Years ago, I lived in a village in England where the locals still spoke fondly of the retired family doctor and his maverick style of treating patients. When confronted by a patient who was depressed or just ‘down in the dumps’, he would unscrew a bottle of whisky and the two of them would drink it to the last dregs. The doctor didn’t always get home afterwards, and sometimes accidentally missed his driveway and drove instead into an adjacent ditch, where he would spend an hour or so until the grip of his therapy loosened.
He may not have known too much about drink and driving, or the adverse effects on his liver, but he knew something that the bright young things from med school didn’t.
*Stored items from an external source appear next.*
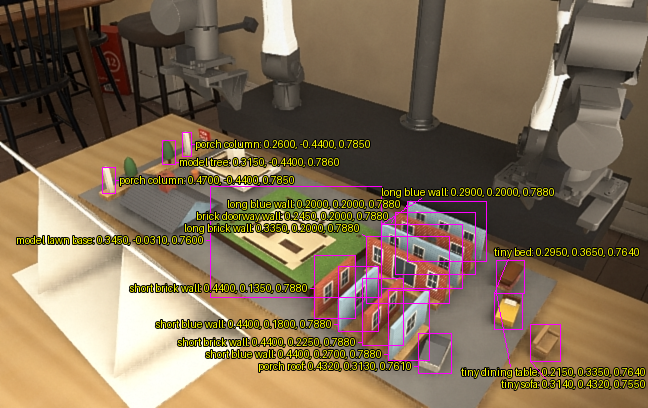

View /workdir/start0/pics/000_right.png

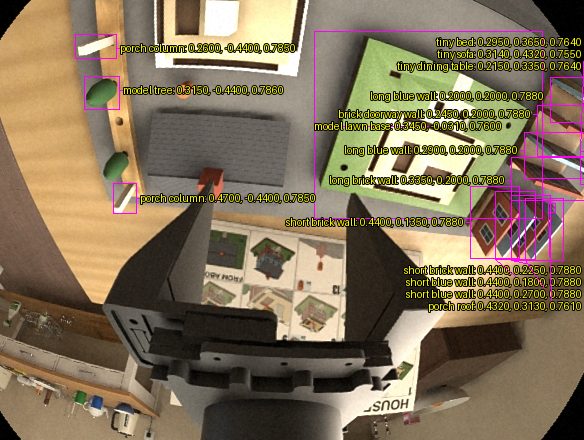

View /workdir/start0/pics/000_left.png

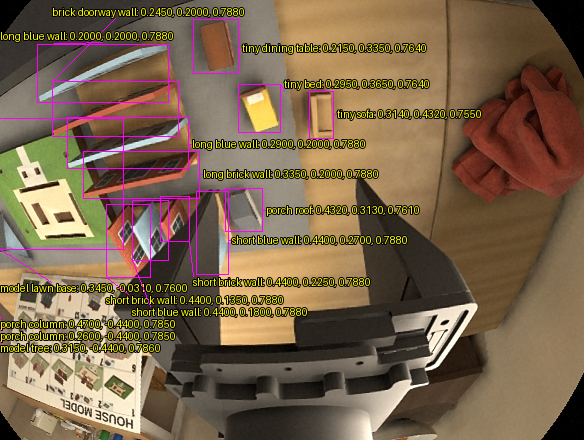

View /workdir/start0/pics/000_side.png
Dr Whisky realized there was a link between our minds, emotions and our bodies. So it’s pleasing to see that today’s doctors are finally being taught about this vital connection. Practice notes on this very subject have recently appeared in the Journal of the American Medical Association, which reports on findings from scientists.
Linguists have discovered that expressions that use body parts to explain pain – such as ‘having a broken heart’ and ‘it’s like a kick in the guts’ – are found in virtually every language.
But the association isn’t just metaphorical. Our brain circuitry is structured in such a way that a stinging rebuke or insult can hurt as much as a twisted ankle.
The link may be stronger than we currently think, although doctors have recognized for several decades that physical pain and depression are intertwined. Up to 80 per cent of patients with depression first complain about some physical symptom, and don’t even realize that they are depressed.
Of course, being in a medical journal, the article then goes on about the wonderful opportunity this is for the pharmaceuticals to come up with a new generation of antidepressants. We reckon you’d be better off with Dr Whisky.